Sementara itu, peneliti Pusat Penelitian Kimia LIPI Sunit Hendrana mengungkapkan, bahan sampah medis yang sangat ringan karena mengandung lebih dari satu bahan plastik atau polimer sulit didaur ulang. Ini lantaran minimnya metode daur ulang yang ada. Doktor bidang kimia fisik dari The University of Queensland, Australia itu menjelaskan, metode pengolahan sampah plastik yang ada selama ini meliputi pembakaran daur ulang dengan cara pelelehan kembali untuk membentuk granula atau pelet. Tapi metode itu pun masih terkendala proses pengumpulan dan prapemilahan yang tidak mudah. Di samping itu kemungkinan minimnya persyaratan sterilisasi, sebelum dilakukan langkah-langkah saat proses daur ulang.
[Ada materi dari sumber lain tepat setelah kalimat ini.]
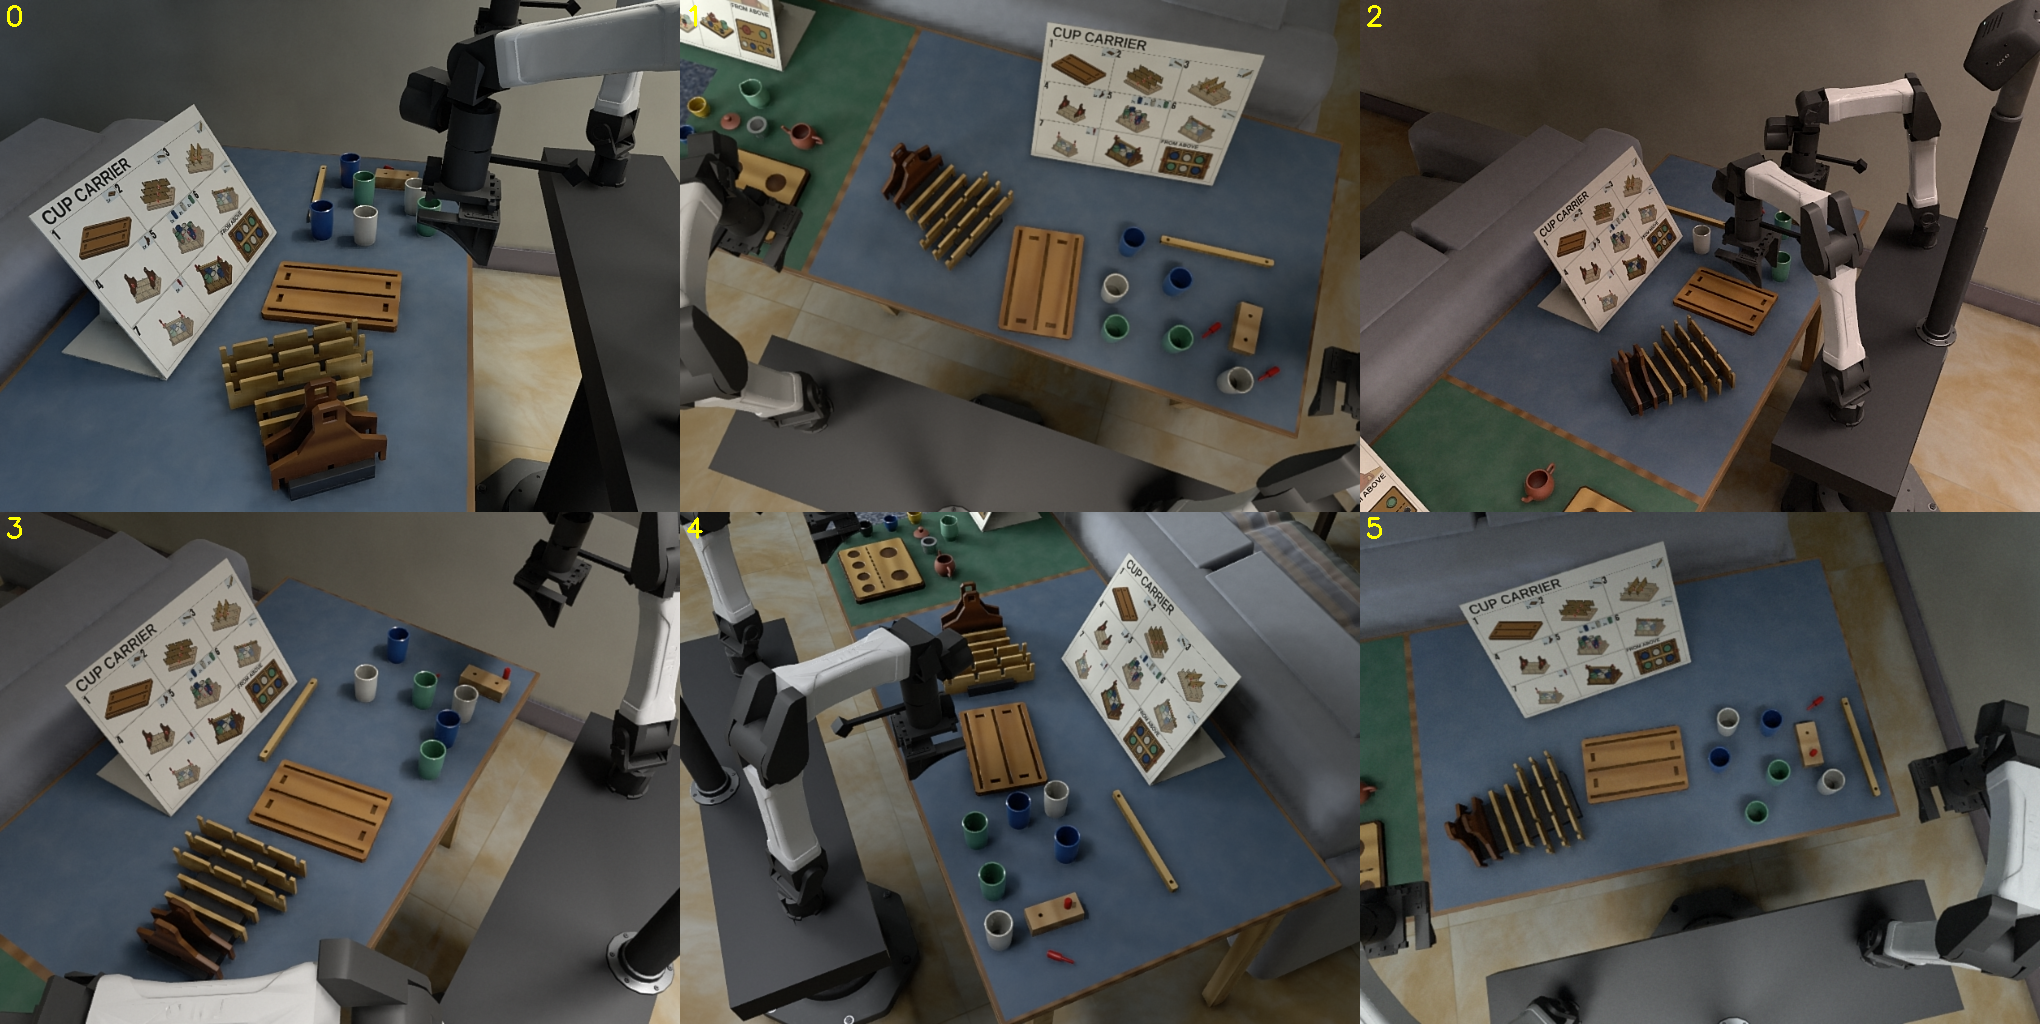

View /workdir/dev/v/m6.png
Dengan metode kristalisasi memungkinkan terjadinya degradasi yang sangat rendah karena tidak adanya shear dan stress seperti pada proses daur ulang biasa. "Hal ini menghasilkan plastik kristal yang dapat digunakan lagi dengan kualitas sangat baik,” jelas pakar kinetika polimerisasi ini. Metode kristalisasi juga memiliki banyak keunggulan antara lain menghasilkan plastik daur ulang berupa serbuk dan minim kerusakan struktur. Kristalisasi juga menghasilkan kemurnian produk daur ulang yang tinggi sehingga dapat digunakan lagi untuk keperluan yang sama. Selain itu dapat dikembangkan sehingga sterilisasinya dapat dilakukan in-situ dalam rangkaian proses daur ulang.
Sedangkan tahapan-tahapan dalam proses daur ulang plastik medis dengan rekristalisasi ini meliputi pemotongan plastik bila diperlukan dan pelarutan plastik. Ada pula proses pengendapan pada antipelarut, dan metode penyaringan untuk mendapatkan suatu plastik murni tanpa degradasi. "Sehingga dapat digunakan lagi sebagai plastik untuk tujuan medis dengan kualitas yang serupa,” kata Vice President Asian Polymer Association (APA) ini.
Hasil penelitian daur ulang limbah medis Covid-19 ini telah mengantongi hak paten dari Kementerian Hukum dan HAM dengan nomor P002020010633. Pihak LIPI berharap metode kristalisasi ini dapat diterapkan dan berguna dalam menyelesaikan masalah sampah medis akibat pandemi yang tengah terjadi.
Jangan lupa untuk terus menerapkan protokol kesehatan dengan tetap memakai masker di mana pun berada, mencuci tangan dengan sabun dan air mengalir selama 20 detik. Kemudian menjaga jarak serta menjauhi kerumunan untuk mencegah penularan virus corona agar diri sendiri dan keluarga dapat terlindungi.